European companies — now the most regulated in the world when it comes to privacy — are most likely to suffer domain-name system attacks, with 77% reporting them in the past year, according to a new study by EfficientIP. Many were delivered by phishing emails.
The cost of these DNS attacks rose by 43% in that period to hit an average of €734,000. French firms suffered the most, with an average cost of €847,000, but the biggest increase belonged to the UK — 105% to €684,000.
French firms also experienced the most data theft, at 48%. In contrast, UK companies had the least in the region, at 32%. The global average is 33%.
In addition, 33% of European firms said their websites were compromised, with 48% of Spanish companies saying they suffered downtime.
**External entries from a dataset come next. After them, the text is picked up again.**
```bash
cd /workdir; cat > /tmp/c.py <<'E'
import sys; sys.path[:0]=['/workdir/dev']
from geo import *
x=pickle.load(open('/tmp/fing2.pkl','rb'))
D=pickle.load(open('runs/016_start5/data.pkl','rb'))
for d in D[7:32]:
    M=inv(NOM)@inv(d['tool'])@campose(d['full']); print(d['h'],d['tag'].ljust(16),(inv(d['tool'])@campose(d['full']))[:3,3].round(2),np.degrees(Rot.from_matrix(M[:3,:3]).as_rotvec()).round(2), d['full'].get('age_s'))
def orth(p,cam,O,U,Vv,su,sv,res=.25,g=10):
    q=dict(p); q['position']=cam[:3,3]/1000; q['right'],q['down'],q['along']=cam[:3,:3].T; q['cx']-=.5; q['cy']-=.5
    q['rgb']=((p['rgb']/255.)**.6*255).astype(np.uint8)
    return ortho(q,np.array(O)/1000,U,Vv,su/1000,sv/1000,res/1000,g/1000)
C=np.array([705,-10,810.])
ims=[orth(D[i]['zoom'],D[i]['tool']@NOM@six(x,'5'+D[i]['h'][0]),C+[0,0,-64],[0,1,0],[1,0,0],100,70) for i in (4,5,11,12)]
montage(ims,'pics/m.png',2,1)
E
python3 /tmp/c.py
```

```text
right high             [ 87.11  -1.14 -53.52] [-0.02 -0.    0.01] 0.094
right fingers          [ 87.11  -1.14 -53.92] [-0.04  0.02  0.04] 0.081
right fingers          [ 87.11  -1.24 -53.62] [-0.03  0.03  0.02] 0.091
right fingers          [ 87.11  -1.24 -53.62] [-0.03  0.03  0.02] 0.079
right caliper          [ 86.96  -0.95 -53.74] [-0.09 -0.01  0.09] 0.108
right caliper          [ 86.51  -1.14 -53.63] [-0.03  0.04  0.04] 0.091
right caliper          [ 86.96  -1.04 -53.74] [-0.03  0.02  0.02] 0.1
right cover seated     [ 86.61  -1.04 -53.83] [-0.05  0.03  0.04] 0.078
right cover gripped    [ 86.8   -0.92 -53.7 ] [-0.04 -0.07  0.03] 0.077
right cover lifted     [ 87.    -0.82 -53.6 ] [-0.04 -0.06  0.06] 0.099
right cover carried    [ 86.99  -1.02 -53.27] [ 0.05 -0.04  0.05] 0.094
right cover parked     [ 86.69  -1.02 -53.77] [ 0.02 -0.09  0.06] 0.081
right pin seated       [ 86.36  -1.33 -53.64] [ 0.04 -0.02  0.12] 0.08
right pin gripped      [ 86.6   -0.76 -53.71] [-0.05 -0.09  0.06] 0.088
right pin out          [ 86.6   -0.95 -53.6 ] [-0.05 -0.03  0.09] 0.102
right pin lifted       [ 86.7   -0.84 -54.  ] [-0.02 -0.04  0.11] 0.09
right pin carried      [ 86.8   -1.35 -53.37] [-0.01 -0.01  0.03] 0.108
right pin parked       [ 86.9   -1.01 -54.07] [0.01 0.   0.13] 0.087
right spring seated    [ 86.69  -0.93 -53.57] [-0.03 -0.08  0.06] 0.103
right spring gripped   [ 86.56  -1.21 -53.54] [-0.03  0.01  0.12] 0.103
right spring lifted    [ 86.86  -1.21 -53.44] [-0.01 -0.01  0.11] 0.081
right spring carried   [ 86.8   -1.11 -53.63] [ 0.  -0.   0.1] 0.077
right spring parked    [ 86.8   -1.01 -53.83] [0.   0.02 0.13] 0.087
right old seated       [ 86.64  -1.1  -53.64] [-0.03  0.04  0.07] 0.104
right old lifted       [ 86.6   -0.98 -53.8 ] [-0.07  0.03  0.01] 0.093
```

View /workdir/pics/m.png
However, Euro organizations lead the world in protecting their cloud services, with only 34% reporting cloud downtime, compared with the 40% global average.
France, however, came in above that average, at 41%. Germany was the lowest, at 28%.
These attacks came in the form of malware (39%), phishing emails (34%), DNS DdoS (20%, DNS tunneling (19%), and domain lock-up (18%).
Germany faced the most DNS-based malware attacks, at 44% — a global high. Spanish firms led DNS tunneling attacks, at 24%.
Companies are fighting these incursions by investing in the securing of network endpoints (38%), monitoring and analysis of DNS traffic (36%) and firewalls (20%).
“Surprisingly, our research shows European organizations have invested the least globally in technology, which can prevent data theft,” states David Williamson, CEO of EfficientIP. “This could be a reason as to why the region had the most data stolen.”
He adds: “In the year ahead, it will be interesting to see how European companies will prevent data theft and avoid regulatory fines.”